Introduction and Overview
The Intelligence Community Studies Board (ICSB) of the National Academies of Sciences, Engineering, and Medicine convened a 2-day virtual workshop on December 17 and 21, 2021, to explore insights from world-class experts and technologists familiar with the extensive range of issues associated with anticipating rare events—those characterized by a very low probability of occurring—of major significance.
Intelligence preparation of the battlefield includes information about, and warnings related to, significant rare events.
Intelligence preparation for high-risk environments catalyzed by rare events requires some of the most difficult types of time-sensitive data collection, situational interpretation, and analysis to establish priorities using multiple criteria. Developing decision advantage through the analysis of rare events requires the consideration of both qualitative and quantitative factors, such as the possibility of the event, the elements and circumstances of the event as it occurs, and the consequences of the event.

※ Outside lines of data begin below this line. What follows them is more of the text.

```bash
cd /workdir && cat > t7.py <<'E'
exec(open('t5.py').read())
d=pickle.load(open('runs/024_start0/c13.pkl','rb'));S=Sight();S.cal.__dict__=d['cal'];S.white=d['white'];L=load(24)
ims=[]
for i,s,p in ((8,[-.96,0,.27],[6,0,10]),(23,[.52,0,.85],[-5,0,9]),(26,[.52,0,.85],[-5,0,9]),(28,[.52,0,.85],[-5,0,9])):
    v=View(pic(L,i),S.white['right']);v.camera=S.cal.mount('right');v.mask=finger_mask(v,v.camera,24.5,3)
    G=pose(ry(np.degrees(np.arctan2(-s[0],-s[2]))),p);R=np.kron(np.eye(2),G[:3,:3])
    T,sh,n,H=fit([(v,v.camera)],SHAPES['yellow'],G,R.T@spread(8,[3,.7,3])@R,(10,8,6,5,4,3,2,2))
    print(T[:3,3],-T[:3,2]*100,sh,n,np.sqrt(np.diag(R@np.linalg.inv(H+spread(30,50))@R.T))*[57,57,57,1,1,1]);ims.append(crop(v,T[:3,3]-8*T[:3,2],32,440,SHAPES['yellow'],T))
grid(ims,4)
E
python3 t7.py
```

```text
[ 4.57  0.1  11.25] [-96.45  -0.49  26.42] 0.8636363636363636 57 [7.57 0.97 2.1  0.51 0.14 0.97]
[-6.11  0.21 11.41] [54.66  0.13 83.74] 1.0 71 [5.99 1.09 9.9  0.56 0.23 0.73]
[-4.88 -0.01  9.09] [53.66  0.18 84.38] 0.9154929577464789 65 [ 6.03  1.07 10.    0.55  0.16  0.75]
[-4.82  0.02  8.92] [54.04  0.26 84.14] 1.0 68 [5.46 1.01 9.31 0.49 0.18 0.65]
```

Because rare event analysis is often plagued by data sparsity, noise, ambiguity, and contextual bias from data sources, it is not always possible to properly align opportunistic sets of data about a rare event gathered separately and independently across various contexts. Additionally, because the data often are collected opportunistically and not in a focused way, it can be incomplete or of poor quality for this purpose. Taken together, these factors can result in reliance on interpretive operations that push the limits of purely data-driven analysis and lead to vulnerability to deception or bias-related misinterpretation. Conversely, the use of highly focused, specific, rare event–directed sensing and data collection resources intended to increase sensitivity can increase the probability for missed signals and false alarms. In the case of operational environments, a rare event would be characterized by any extreme disruption of routine objectives, context, and other characteristics of those operations and environment.
In summary, data collected about an unpredicted event can range from being opportunistic, contextually constrained, and relatively uncontrolled to highly focused and specific. In either case, some data about the event, possibly more generally useful, could easily go unmeasured or remain unknown, given the particular operational context. Thus it might be difficult to align specific operational data about a rare event with other data collected for other purposes about that particular or similar event. Correlations can become tenuous, entirely illusory, or even become lost.
The U.S. Defense Threat Reduction Agency (DTRA)-sponsored workshop (see Appendix A for the original statement of task) described in the upcoming chapters was forged out of the need for greater focus on rare events. In turn, this workshop also called for greater institutional consideration and incorporation of the way rare event data are both collected and analyzed.
Over the course of the 2-day workshop, the speakers discussed analytical methods, computational advances, data sources, and risk assessment approaches for anticipating rare events, including natural disasters, pandemics, anthropogenic threats, and widespread technological change.
Christopher Barrett, chair of the planning committee, opened the workshop by noting that the idea of anticipating rare events of major significance immediately raises a variety of complicated issues, such as how to know something is major, how to look for it when it has never happened before, or how to know which of the many minor events that occur will emerge and become significant. Each of these vexing issues is begging for better solutions. He also mentioned the challenge of assigning responsibility to individuals, organizations, and even artificial intelligence systems for making judgments and interpreting situations as they pertain to anticipating and preparing for a rare event of major significance. He then introduced Theodore Plasse, chief of the Analysis and Plans Division at DTRA, to provide background and perspective from the sponsor.
Plasse explained that the Department of Defense (DoD) created DTRA in 1998 to provide better predictive analysis that would enable actions to counter weapons of mass destruction (WMDs). His team started with a predictive analysis that forecasts enemy courses of action based on space and time, geographic positions, where things move around, how long they take to move, and when they will come together. With some reworking of this general model, the team was successful at satisfying the task it was given, and it has since worked with the Intelligence Advanced Research Projects Activity (IARPA) to further refine this model for conducting predictive analysis for WMD. This workshop came about, said Plasse, after he attended ICSB meetings and spoke with its members about the possibility of expanding DTRA’s work beyond WMD.
To conduct this workshop, ICSB appointed a workshop planning committee to identify potential speakers and design the workshop agenda. Planning committee members and National Academies staff worked with the sponsor in advance of the meeting to refine the workshop’s topics for discussion. Approximately 85 participants, including the planning committee, invited panelists, national security community staff and officials, and National Academies staff, participated in the virtual workshop.
The workshop rapporteurs prepared this proceedings as a factual summary of what occurred at the workshop. The planning committee’s role was limited to planning the workshop. Statements, recommendations, and opinions expressed are those of individual presenters and participants, and are not necessarily endorsed or verified by the National Academies, and they should not be construed as reflecting any group consensus.